過去において、中国によるハッシュレートの集中がビットコイン・ネットワークの悪用に直接つながった例はなかったが、それは常に懸念材料であり続けた。そしていま、アメリカが全体の75%のハッシュレートを占める状況下において、同様のリスクが再び浮上している。現在のトランプ政権はビットコインに友好的な姿勢を示しているが、将来の政権が敵対的な態度をとる可能性は否定できない。その場合、中央集権化したハッシュレートをテコに、ネットワークへの統制を試みる恐れがある。中国のように全面禁止するのではなく、米国政府は将来的に規制強化やマイニング操作といった手段をとる可能性があり、制裁措置や行政命令といった執行権限を使って特定のトランザクションの検閲を行なうといった事態も想定される。こうした脅威は、ハッシュパワーの一極集中によってさらに深刻化する。
もっとも、アメリカの「連邦制」という政治構造は、ある種の防波堤となりえる。すなわち、連邦政府と各州の間に権限の分離があるため、連邦の過剰な干渉に対して抵抗が可能であるという点だ。実際にマイニング活動が活発な州においては、州政府や地域住民が「過度な規制はビットコインの価値を損ない、投資家に損失を与える」として、産業防衛の立場から反発することも考えられる。このような草の根レベルでの抵抗は、ビットコイン・ネットワークの健全性と分散性を守るうえで、重要な役割を果たすかもしれない。

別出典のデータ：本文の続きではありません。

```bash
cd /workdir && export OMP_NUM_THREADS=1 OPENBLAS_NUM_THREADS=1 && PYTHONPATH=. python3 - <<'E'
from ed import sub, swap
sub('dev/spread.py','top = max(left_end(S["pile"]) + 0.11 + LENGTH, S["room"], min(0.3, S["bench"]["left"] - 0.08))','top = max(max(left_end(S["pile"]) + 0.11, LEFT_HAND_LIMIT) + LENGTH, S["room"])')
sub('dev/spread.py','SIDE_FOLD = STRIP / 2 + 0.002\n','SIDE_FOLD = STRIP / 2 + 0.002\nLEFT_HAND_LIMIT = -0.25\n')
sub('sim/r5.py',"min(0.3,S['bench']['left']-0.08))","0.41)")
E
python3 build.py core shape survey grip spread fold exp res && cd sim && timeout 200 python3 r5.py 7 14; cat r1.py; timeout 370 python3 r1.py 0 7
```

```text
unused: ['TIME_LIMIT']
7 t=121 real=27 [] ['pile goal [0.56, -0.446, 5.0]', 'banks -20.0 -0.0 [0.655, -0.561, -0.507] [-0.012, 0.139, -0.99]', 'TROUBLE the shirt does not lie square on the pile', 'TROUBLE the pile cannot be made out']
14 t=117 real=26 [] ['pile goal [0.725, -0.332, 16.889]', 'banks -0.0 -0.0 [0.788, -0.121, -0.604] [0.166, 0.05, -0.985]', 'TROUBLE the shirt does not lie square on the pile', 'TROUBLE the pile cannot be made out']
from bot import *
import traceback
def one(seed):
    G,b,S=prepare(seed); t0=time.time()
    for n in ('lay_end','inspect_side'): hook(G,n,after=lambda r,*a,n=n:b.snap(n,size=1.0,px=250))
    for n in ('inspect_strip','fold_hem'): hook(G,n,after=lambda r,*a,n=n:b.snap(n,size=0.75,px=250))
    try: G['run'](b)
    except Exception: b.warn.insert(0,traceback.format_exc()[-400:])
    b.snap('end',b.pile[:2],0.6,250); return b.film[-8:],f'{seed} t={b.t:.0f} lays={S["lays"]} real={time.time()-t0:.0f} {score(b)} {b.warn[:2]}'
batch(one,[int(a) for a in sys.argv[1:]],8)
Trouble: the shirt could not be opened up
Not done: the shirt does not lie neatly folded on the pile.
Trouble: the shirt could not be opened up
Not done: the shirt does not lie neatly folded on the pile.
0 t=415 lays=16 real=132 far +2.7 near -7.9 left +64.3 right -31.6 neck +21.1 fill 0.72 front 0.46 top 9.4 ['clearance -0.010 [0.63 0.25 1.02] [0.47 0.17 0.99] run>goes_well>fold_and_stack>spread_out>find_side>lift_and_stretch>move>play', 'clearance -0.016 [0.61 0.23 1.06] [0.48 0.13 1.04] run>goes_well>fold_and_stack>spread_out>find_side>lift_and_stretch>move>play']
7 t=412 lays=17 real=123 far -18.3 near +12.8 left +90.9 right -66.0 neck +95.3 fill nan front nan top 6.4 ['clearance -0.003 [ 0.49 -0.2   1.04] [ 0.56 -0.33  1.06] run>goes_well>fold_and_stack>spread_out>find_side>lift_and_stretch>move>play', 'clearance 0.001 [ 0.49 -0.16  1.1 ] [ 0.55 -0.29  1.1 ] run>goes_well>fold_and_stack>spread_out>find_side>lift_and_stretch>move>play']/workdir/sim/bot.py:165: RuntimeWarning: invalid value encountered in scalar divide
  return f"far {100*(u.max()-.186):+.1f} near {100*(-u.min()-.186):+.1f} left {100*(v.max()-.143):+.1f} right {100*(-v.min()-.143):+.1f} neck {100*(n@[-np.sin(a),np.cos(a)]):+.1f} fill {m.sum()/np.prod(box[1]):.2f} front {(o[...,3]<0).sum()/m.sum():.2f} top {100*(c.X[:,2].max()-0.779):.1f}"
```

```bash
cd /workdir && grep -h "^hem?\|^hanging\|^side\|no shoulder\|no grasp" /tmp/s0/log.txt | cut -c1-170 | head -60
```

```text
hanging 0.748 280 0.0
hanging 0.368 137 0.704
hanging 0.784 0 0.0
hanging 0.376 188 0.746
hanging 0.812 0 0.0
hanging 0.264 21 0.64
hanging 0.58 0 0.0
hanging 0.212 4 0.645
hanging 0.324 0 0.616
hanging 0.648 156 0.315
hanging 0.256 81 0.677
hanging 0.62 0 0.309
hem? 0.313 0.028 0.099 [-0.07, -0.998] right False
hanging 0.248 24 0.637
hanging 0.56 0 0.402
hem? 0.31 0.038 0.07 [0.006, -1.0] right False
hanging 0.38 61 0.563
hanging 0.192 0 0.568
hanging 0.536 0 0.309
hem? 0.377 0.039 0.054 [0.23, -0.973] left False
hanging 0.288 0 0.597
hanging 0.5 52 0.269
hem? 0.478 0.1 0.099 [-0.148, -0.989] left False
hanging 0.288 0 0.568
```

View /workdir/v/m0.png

アメリカによる金融制裁体制が弱体化しつつある現状は、ビットコインにとって有利に働く可能性がある。2022年にロシアの外貨準備資産が押収された一件を受け、アメリカの外交政策に同調しない諸国は、米国債の購入を控えるようになった。これにより、制裁の手段として多用されてきたフィアット(法定通貨)決済網が揺らぎ始めている。トランプ政権は、資金フローの管理ではなくモノの流通を規制する関税重視の方針へと転換しつつあり、これが金銭的な検閲リスクを緩和する可能性もある。この政策の方向転換は、中央集権的に偏ったハッシュレートが連邦政府の標的となる前に、ビットコイン側が対応するための「猶予期間」をもたらすともいえる。

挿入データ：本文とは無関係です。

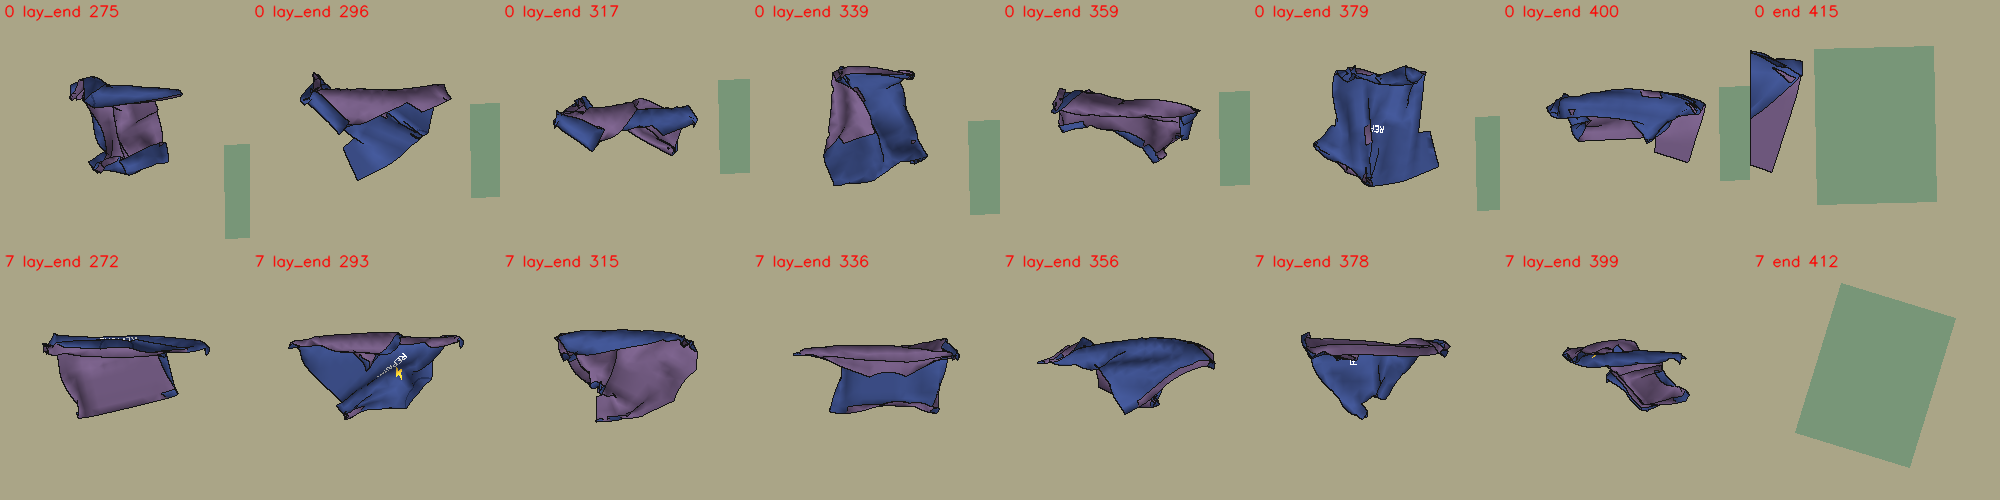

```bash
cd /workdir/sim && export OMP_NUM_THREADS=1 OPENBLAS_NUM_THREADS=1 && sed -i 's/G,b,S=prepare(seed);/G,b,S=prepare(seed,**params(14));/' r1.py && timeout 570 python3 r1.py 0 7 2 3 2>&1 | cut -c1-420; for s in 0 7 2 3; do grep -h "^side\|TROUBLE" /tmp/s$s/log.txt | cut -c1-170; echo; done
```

とはいえ、アメリカ国内のビットコイン支持者たちは、今後も主体的な行動を取り続けなければならない。経済全体、ひいては世界経済のなかにビットコインをより深く根付かせることができれば、ネットワークに対する検閲的攻撃は市民の資産価値を直接損なうものとなり、強い反発を生むだろう。また、歴史が示すようにマイナーは強制移転にも適応してきた。中国の禁止措置がその好例だ。しかし、政府側もまた学習する。将来の米国政権は、マイニングを全面禁止するのではなく、むしろその中央集権性を利用してネットワークを統制しようと試みる可能性がある。
いま、ビットコイン業界は重要な岐路に立たされている。アメリカが最大75.4%のハッシュレートを占める現状において、たとえ控えめな推定値であっても、50%以上の集中は深刻なリスクだ。グローバルに分散化すべきか、それともアメリカの主導権を受け入れるべきか、その判断が問われているのだ。
ラトニック氏のヴィジョンが進展する一方で、われわれビットコイン支持者は、この主権的マネー(sovereign money)がどのような政権下でも揺るがぬ強さを保つよう努めなければならない。